Chevron and Transocean strongly disputed the charges. Santos de Oliveira’s charges “are not consistent with the facts of the incident and there have been no coastal or wildlife impacts,” said Chevron spokesman Kurt Glaubitz.

“Transocean strongly disagrees with the indictments,” the company said in a statement read by communications chief Guy Cantwell. “They are without merit and we will vigorously defend our company, our people, our reputation and our quality of services.”

The charges also allege that Transocean’s Sedco 706 rig, which drilled the well that leaked, had “grave” equipment failures that were detected by Brazil’s national petroleum agency, the ANP.

In addition to Buck, prosecutors leveled criminal charges against other Chevron and Transocean employees, including five other Americans, five Brazilians, two Frenchmen, two Australians, a Canadian and a Briton. Among them was Guilherme Dantas Rocha Coelho, 38, the Brazilian head of Transocean’s Brazil operations.

All were ordered to turn in their passports on Saturday and remain in the country, pending charges. Each individual will be required to post 1 million reais ($550,000) bail and each company 10 million reais ($5.5 million) to ensure payment of future fines, the statement said.

Prison sentences could be as lengthy as 31 years.

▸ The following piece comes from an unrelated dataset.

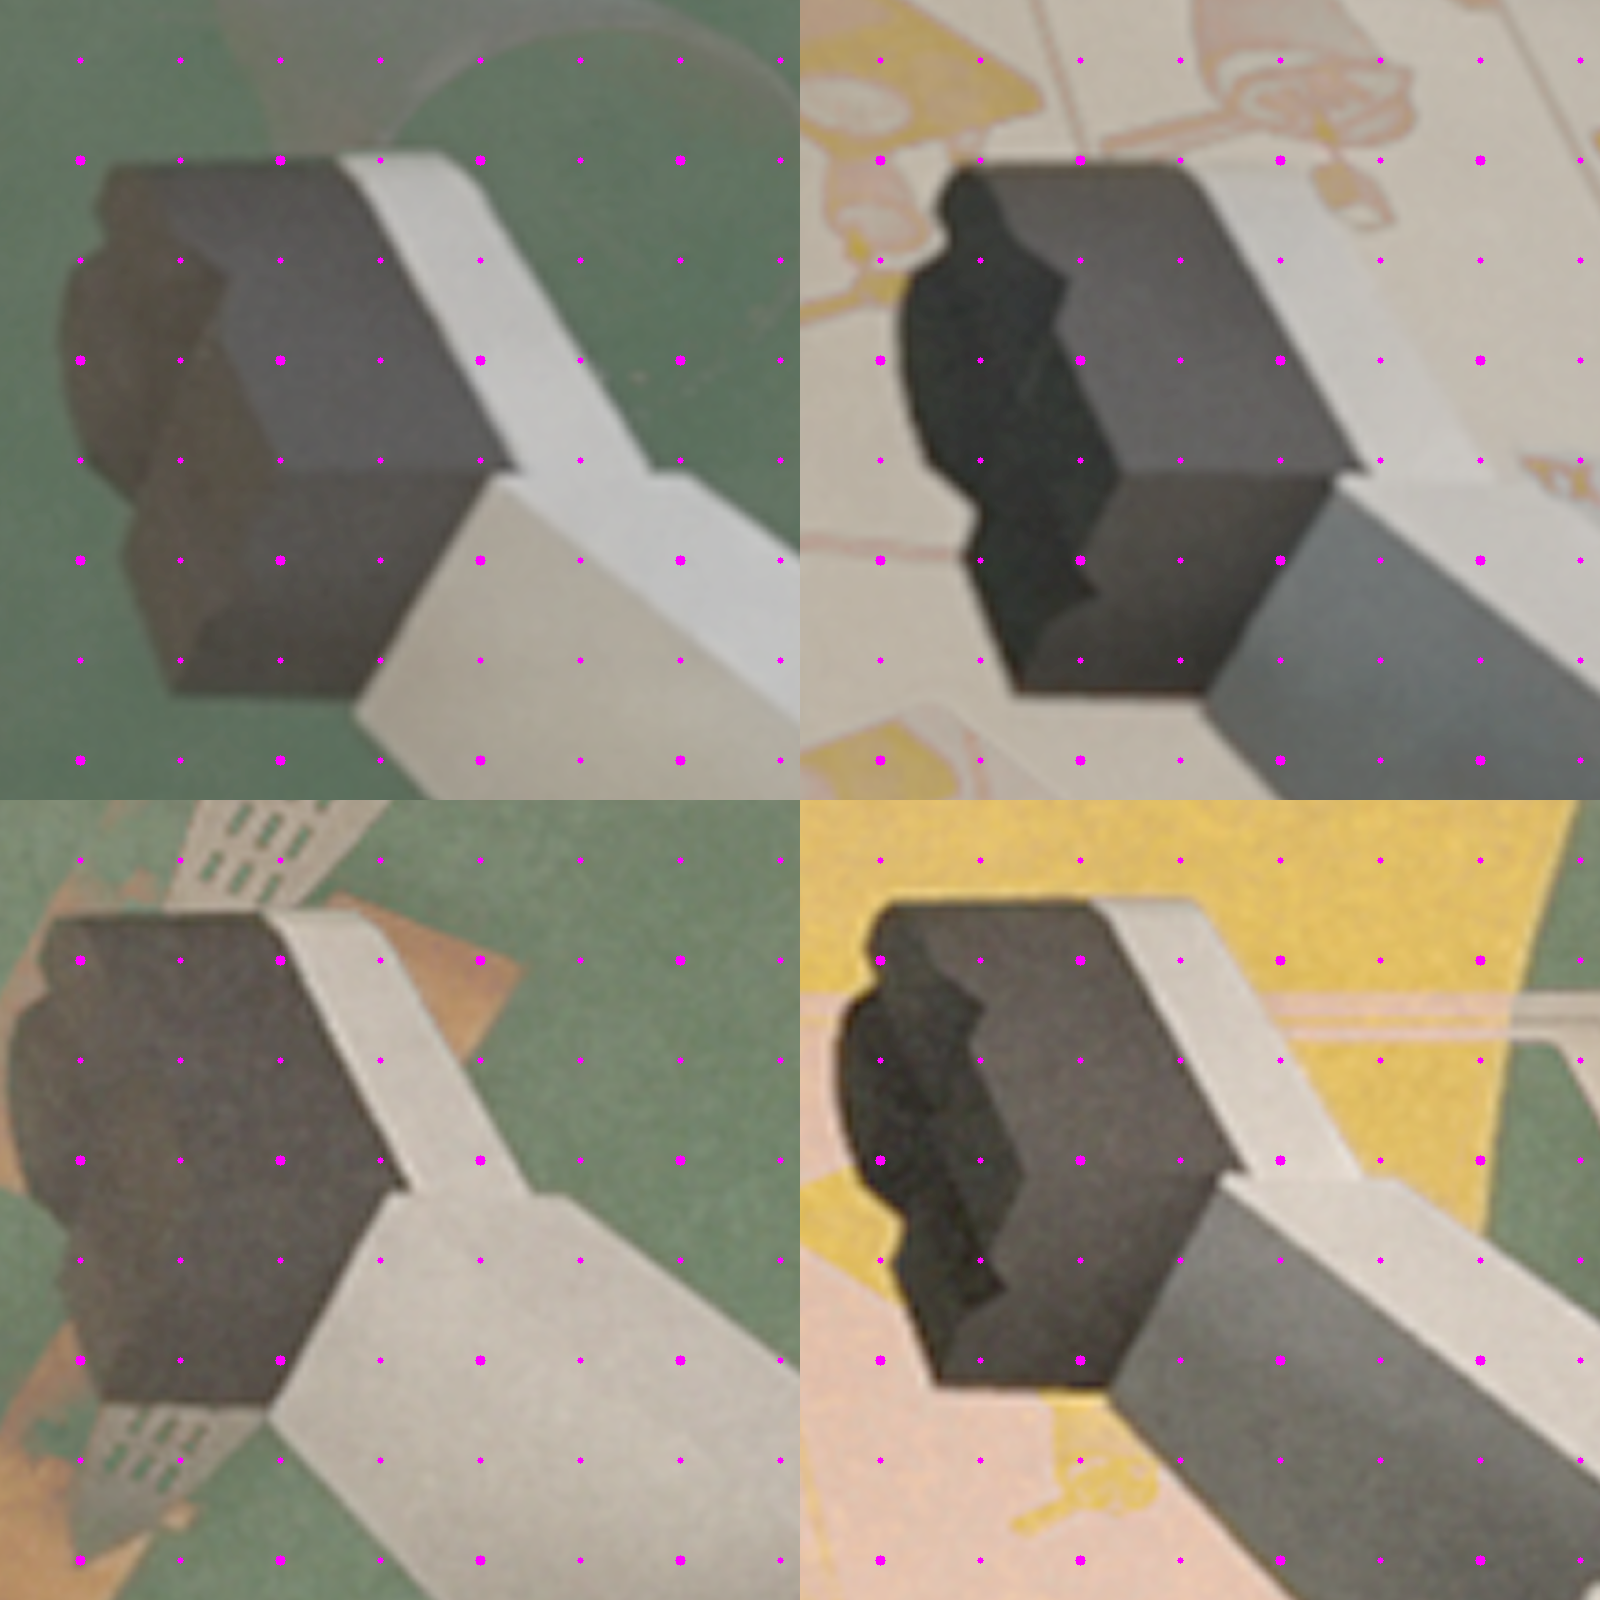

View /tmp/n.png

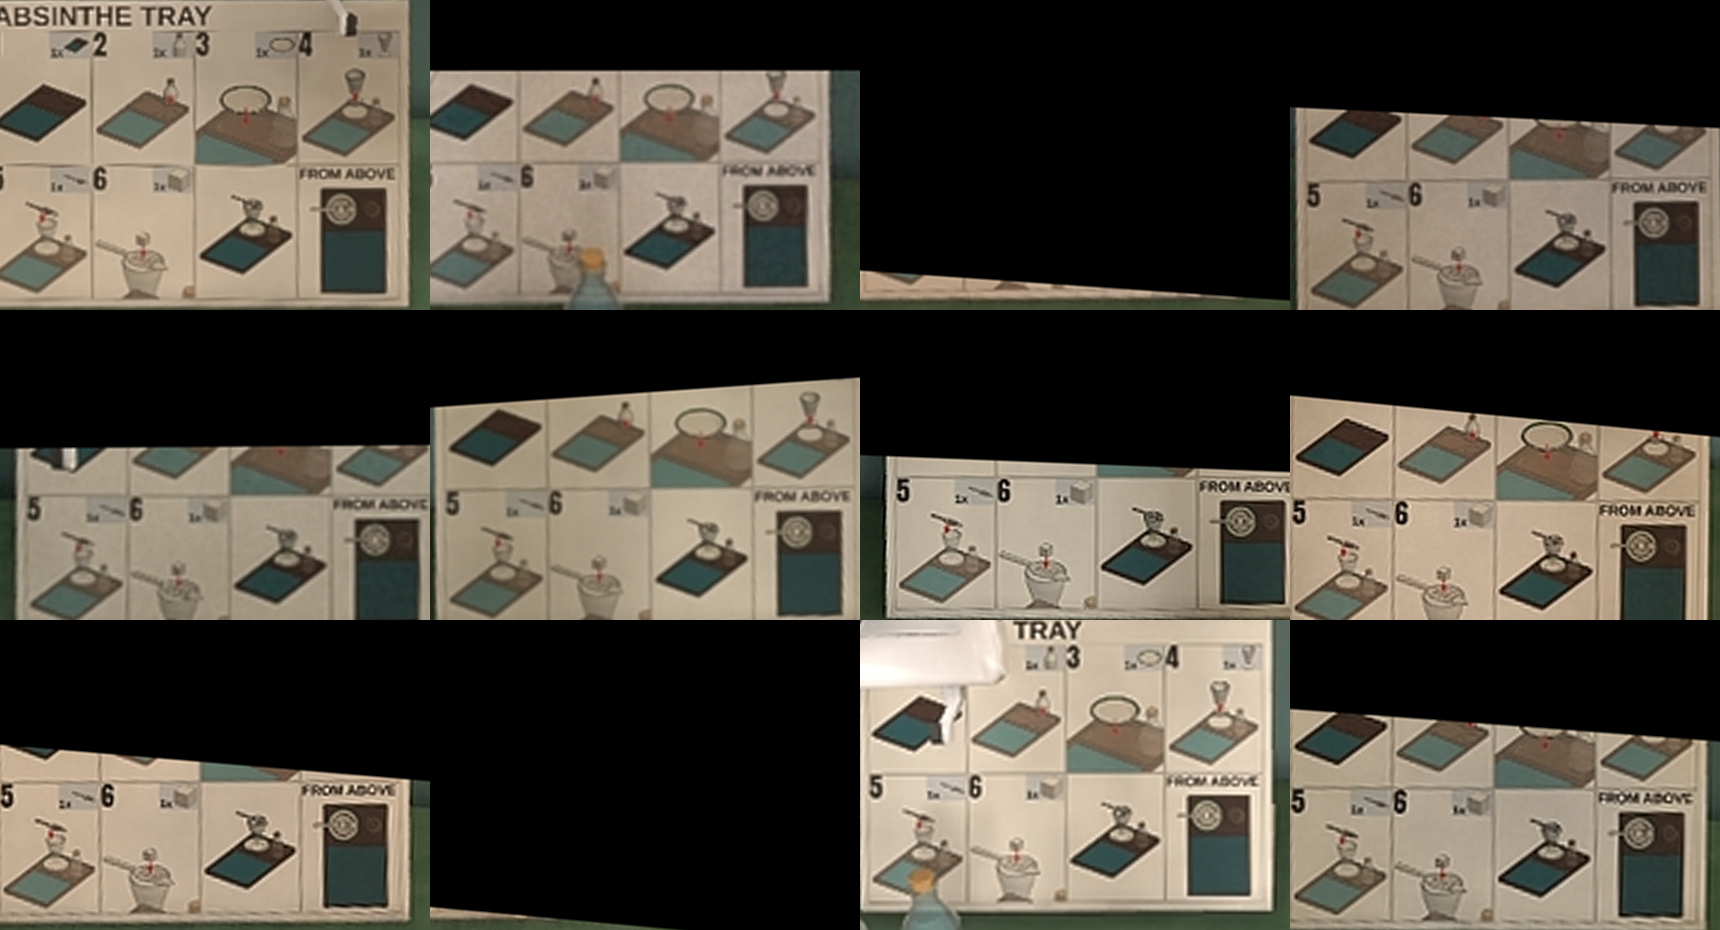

Under Brazilian law, a judge now has to examine the charges and determine whether to proceed with formal indictments. Either way, Chevron and Transocean likely face years of legal action in Brazil, one of the world’s most promising oil frontiers.

Lawyers have had travel bans lifted while similar cases were being litigated and few individuals or companies have ever been convicted of environmental crimes in Brazil and fewer have gone to jail.

The spill was less than 0.1 percent of the size of the 4 million-barrel BP oil disaster in the Gulf of Mexico in 2010. Transocean owned the rig in that spill.

ROUSSEFF WARNS OIL COMPANIES
The criminal prosecution follows a 20 billion reais ($11 billion) civil lawsuit filed in November over the spill, the largest ecological fine in Brazilian history. The indictments stem from a 3,000-barrel spill in the Frade field, about 120 km (75 miles) off the coast of Rio de Janeiro state.

Chevron’s troubles in Brazil could force it to rethink its Latin American strategies. A shortage of trained workers, engineers and equipment have driven up costs in Brazil and Chevron faces an $18 billion environmental verdict in Ecuador.

The charges come less than a week after Chevron asked for and received permission to temporarily stop production the Frade field after finding new seeps on the sea surface of its exploration area in early March. The field was producing 61,500 barrels a day, down from about 80,000 before the November spill.

Chevron owns 52 percent of Frade and is the operator. Brazil’s state-controlled oil company Petrobras owns 30 percent and a Japanese group led by Inpex and Sojitz owns 18 percent. The partners have spent more than $2 billion developing the field.

Chevron, the No. 2 U.S. oil company, said on Wednesday that oil from the new seabed is chemically different to crude from the November spill and that the two leaks are unrelated.

“There is no evidence that the two sets of seeps are related,” Glaubitz said in an email to Reuters. “Oil samples collected from the second seep and analyzed by the IPEX lab in Brazil and reviewed by Chevron indicate that the oil is not from the Frade production reservoir.”

Chevron said oil from the recent seep contained no drilling “mud,” suggesting it is not a residual spill or a new complication of the November spill. Only about 1 barrel of heavier crude has been found flowing out of the new seep.

Brazilian President Dilma Rousseff, a former energy minister who also served as chairwoman of the Petrobras board, warned oil companies on Wednesday that they must strictly follow security procedures in Brazil.

“On this question there can be no exceptions to being within safety limits and knowing them, to never test them and never go beyond them,” she said in Rio at the swearing in ceremony for the new head of oil regulator ANP.

The discovery of a new seep in the Frade field this month prompted Santos de Oliveira, the prosecutor, to allege that Chevron’s drilling has led to dangerous faults in the undersea oil reservoir at Frade that could be irreparably damaged and may eventually leak much more oil.